They regard certain stones, trees, hill-tops, and springs as "sacred," but it is difficult to define the very vague ideas which they attach to them. I am inclined to think that they look on them as the abodes of genii, always malignant, and requiring to be propitiated. In passing such places they use a formula equivalent to "May God avert evil," and it is common, as in Nubra and Ladak, to hang pieces of rag on such trees and stones as offerings to the genius loci.

They regard certain places as possibly haunted by spirits, always evil, and never those of the departed; but this can scarcely be termed a belief, as it is lightly held, and quite uninfluential, except in preventing them from passing such places alone in the darkness.

The opinions concerning God represent Him chiefly as a personification of a fate, to which they must bow, and as a Judge, to whom, in some mysterious way, they must account after death. Earthly justice appears to them as a commodity to be bought and sold, as among the Persians, or as it is among themselves, as severity solely, without a sentiment of mercy; and I have asked them often if they think that anything will be able to affect the judgment of the Judge of all, in case it should go against them. Usually they reply in the negative, but a few say that Ali, the Lieutenant of God, will ask for mercy for them, and that he will not be refused.

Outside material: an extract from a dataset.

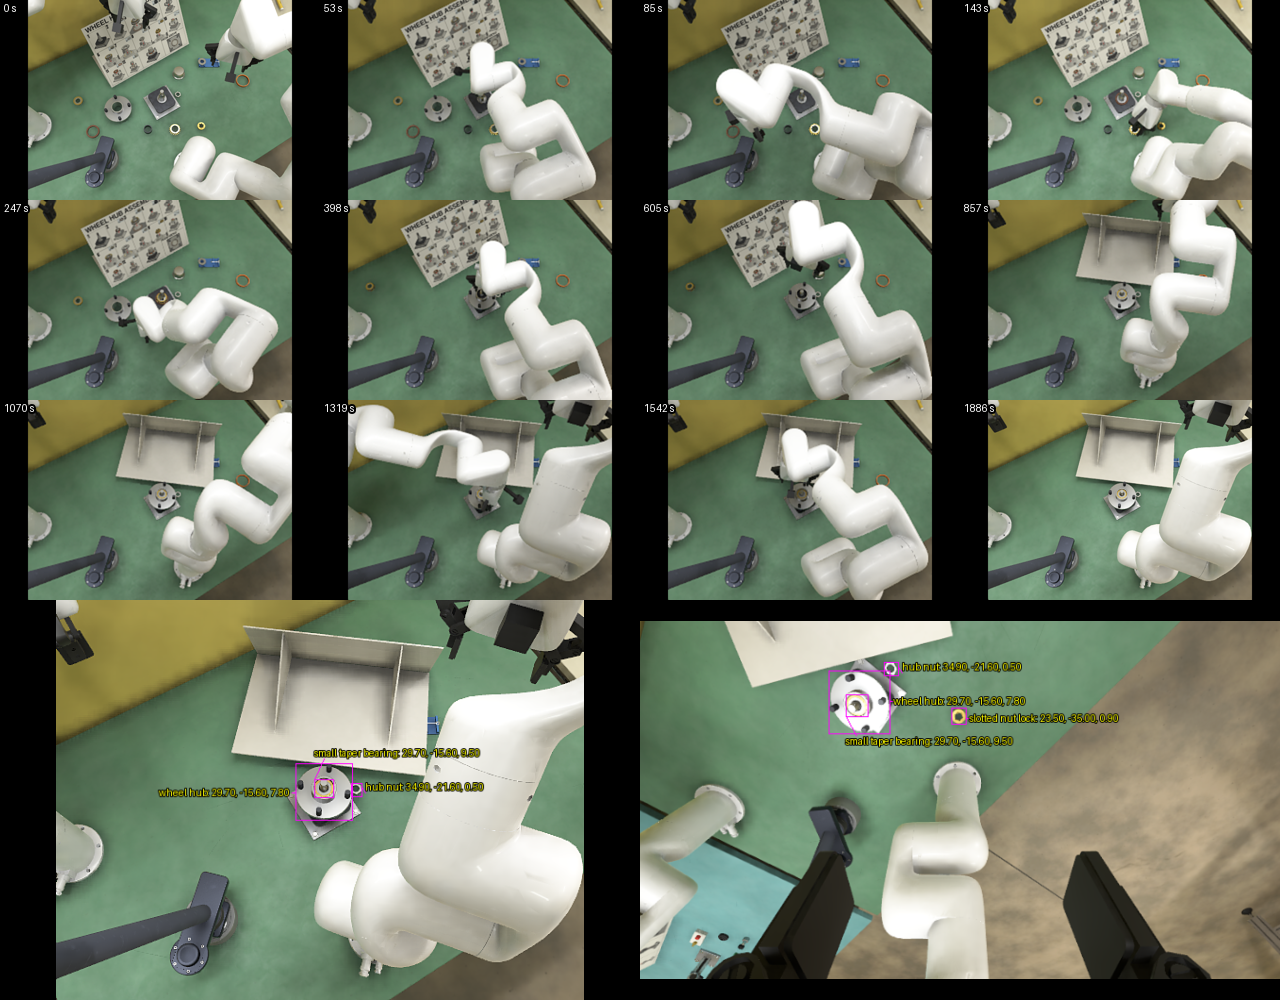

Of God as a moral being I think they have little conception, and less of the Creator as an object of love. Of holiness as an attribute of God they have no idea. Their ejaculation, "God is good," has really no meaning. Charity, under the term "goodness," they attribute to God. But they have no notion of moral requirements on the part of the Creator, or of sin as the breaking of any laws which He has laid down. They concern themselves about the requirements of religion in this life and about the future of the soul as little as is possible, and they narrow salvation within the limits of the Shiah sect.

After Mohammed and Ali they speak of Moses, Abraham, and Jesus as "Prophets," but of Moses as a lawgiver, and of Jesus as aught else but a healer, they seem quite ignorant.

And so they pass away, generation after generation, ignorant of the Fatherhood of God and the brotherhood of man, of the love to God and man which is alone the fulfilling of the law, and of the light which He, who is the resurrection and the life, has shed upon the destiny of the human spirit.

Generally I find them quite willing to talk on these subjects; but one man said contemptuously, "What has a Kafir to do with God?" The women know nothing, and, except among the sons of the leading Khans, there is no instruction in the Koran given to the children. If I have interpreted their views correctly they must be among the most ignorant of the races bound by the faith of Islam.

Khuramabad, August 6.—Leaving the camp on Parwez, and skirting the gravelly slopes on the north side of its ridge, a sudden dip over the crest took us among great cliffs of conglomerate, with steep gravelly slopes below, much covered with oaks growing out of scorched soil. Grooves, slides, broken ledges, and shelving faces of rock have to be descended. One part is awfully bad, and every available man and some passing Bakhtiaris (who wanted to be paid in advance for their services) went back to help the animals. The charvadars shouted and yelled, and the horses and some of the mules were taken by their heads and tails, but though nearly every man had a fall, horses, asses, mules, and a sheep which follows Hakīm got over that part safely. It was a fine sight, thirty animals coming down, what looked from below, a precipice, led by Hadji leading Cock o' the Walk, shaking his tasselled head, and as full of pride and fire as usual, and the mules looking wisely, choosing their way, and leaping dexterously upon and among the rocks. It is not a route for laden animals, but personally, as I had two men to help me, I did not find it so risky or severe as the descent of the Gokun Pass.

Below these conglomerate precipices are steep and dangerous zigzags, which I was obliged to ride down, and there we were not so fortunate, for Hadji's big saddle-mule slipped, and being unable to recover herself fell over the edge some hundred feet and was killed instantaneously.

The descent of the southern face of Parwez, abrupt and dangerous most of the way, is over 4300 feet. The track proceeds down the Holiwar valley, brightened by a river of clear green water, descending from Lake Irene. Having forded this, we camped on its left bank on a gravelly platform at the edge of the oak woods which clothe the lower spurs of the grand Kuh-i-Haft-Kuh, with a magnificent view of the gray battlemented precipices of Parwez. The valley is beautiful, and acres of withered flowers suggested what its brief spring loveliness must be, but its altitude is only 5150 feet, and the mercury in the shade was 104°, the radiation from the rock and gravel terrible, and the sand-flies made rest impossible. At midnight the mercury stood at 90°. There were no Bakhtiaris, but two or three patches of scorched-up wheat, not worth cutting, evidenced their occasional presence. Among these perished crops, revelling in blazing soil and air like the breath of a furnace, grew the blue centaurea and the scarlet poppy, the world-wide attendants upon grain; and where other things were burned, the familiar rose-coloured "sweet william," a white-fringed dianthus, and a gigantic yellow mullein audaciously braved the heat.